I am somehow confused about this exercise.
First of all, a definition: A system of subsets $\mathcal{R}\subset\mathcal{P}(\Omega)$, where $\Omega$ is a nonempty set $\Omega$, is called $\alpha$-system, if it does satisfy the following conditions:
- $\Omega\in\mathcal{R}$
- $A\in\mathcal{R}\Rightarrow A^c\in\mathcal{R}$
- For each sequence of subsets $A_1\subset A_2,...$ of elements from $\mathcal{R}$ it is true that $\bigcup_{n=1}^\infty A_n\in\mathcal{R}$
My goal is to prove, that for each subset $\mathcal{E}\subset\mathcal{P}(\Omega)$ it is true that there exists $\alpha(\mathcal{E})$, which the smallest $\alpha$-system which contains $\mathcal{E}$.

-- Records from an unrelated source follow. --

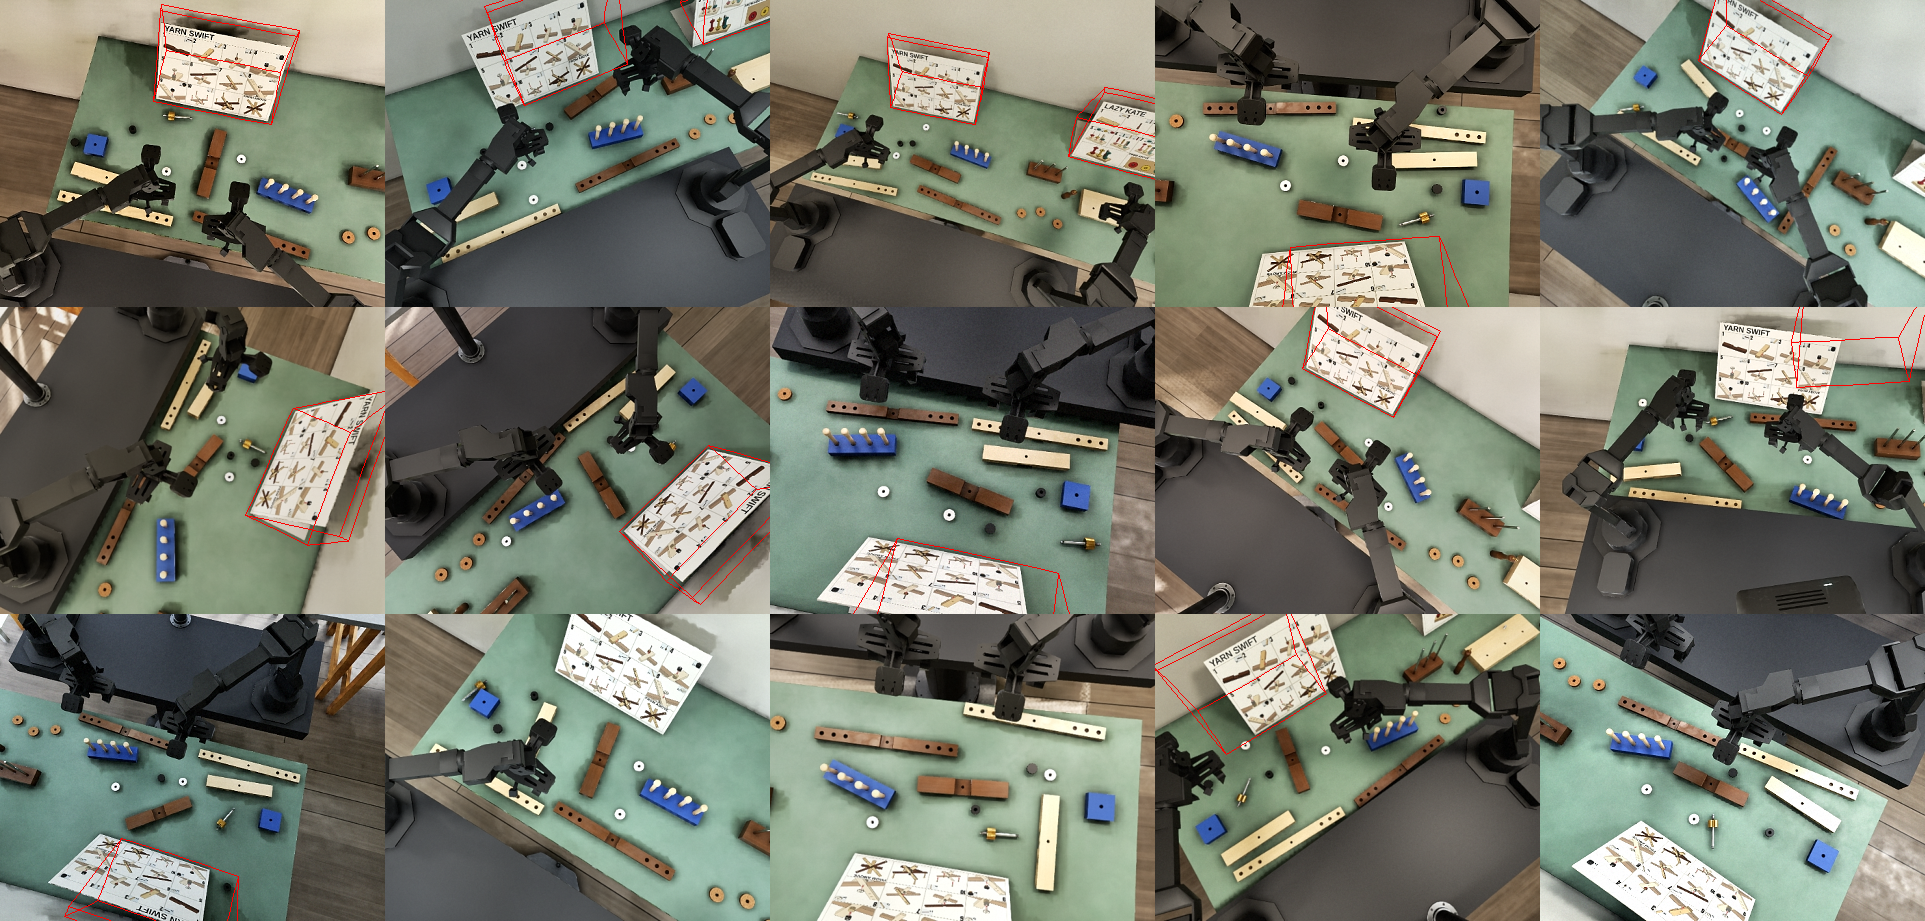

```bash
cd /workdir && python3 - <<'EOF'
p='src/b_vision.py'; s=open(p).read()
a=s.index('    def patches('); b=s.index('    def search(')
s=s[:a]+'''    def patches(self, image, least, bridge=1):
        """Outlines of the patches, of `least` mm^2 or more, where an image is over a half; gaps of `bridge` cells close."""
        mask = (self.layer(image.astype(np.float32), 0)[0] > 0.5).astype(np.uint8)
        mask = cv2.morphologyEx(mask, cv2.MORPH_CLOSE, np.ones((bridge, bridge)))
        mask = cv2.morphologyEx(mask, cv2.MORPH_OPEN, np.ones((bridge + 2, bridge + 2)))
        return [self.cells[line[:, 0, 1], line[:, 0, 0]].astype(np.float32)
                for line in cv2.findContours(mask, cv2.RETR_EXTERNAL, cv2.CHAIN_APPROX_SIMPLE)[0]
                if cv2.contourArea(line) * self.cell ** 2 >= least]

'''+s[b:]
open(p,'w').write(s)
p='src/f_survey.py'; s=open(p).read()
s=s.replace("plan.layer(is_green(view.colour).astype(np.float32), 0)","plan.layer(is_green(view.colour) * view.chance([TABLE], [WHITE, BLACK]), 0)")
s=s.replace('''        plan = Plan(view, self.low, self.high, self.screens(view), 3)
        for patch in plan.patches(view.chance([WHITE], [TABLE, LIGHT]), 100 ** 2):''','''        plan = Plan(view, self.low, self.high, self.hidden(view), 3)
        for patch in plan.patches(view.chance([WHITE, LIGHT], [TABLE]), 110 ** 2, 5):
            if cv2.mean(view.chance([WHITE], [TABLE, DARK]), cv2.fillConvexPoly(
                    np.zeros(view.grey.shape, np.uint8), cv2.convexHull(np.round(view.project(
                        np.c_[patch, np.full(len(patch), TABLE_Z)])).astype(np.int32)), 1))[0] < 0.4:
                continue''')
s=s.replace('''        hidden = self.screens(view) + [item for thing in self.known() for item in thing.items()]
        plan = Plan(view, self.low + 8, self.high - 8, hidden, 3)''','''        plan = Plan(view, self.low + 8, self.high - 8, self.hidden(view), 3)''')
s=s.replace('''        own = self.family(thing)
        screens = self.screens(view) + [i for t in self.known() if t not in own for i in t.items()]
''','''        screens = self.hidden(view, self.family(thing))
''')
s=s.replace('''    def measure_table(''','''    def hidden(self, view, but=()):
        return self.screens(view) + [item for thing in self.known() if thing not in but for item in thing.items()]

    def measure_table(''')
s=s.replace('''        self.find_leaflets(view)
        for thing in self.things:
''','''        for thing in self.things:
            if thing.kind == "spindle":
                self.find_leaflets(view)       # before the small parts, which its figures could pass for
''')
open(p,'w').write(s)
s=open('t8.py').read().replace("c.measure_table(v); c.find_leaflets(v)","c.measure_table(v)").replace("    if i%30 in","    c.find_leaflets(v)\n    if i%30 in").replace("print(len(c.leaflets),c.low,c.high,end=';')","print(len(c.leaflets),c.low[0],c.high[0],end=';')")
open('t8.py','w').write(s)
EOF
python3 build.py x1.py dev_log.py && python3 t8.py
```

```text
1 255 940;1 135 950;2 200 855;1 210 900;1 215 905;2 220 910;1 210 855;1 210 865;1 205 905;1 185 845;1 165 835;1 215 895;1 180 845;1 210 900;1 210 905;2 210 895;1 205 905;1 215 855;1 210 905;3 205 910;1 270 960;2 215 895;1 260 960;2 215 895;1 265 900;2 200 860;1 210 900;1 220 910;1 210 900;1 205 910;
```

My thoughts: If I take a subset $\mathcal{E}\subset\mathcal{P}(\Omega)$, then I just have to
- add $\Omega$ and the empty set $\emptyset$ (if they are not already in $\mathcal{E}$)
- add each complement
- and make sure, that each union of a sequence of subsets $A_1\subset A_2,...$ of elements from $\alpha(\mathcal{E})$ is in $\alpha(\mathcal{E})$.
Concerning point three I have no ideas how to approach it. Any inspiration?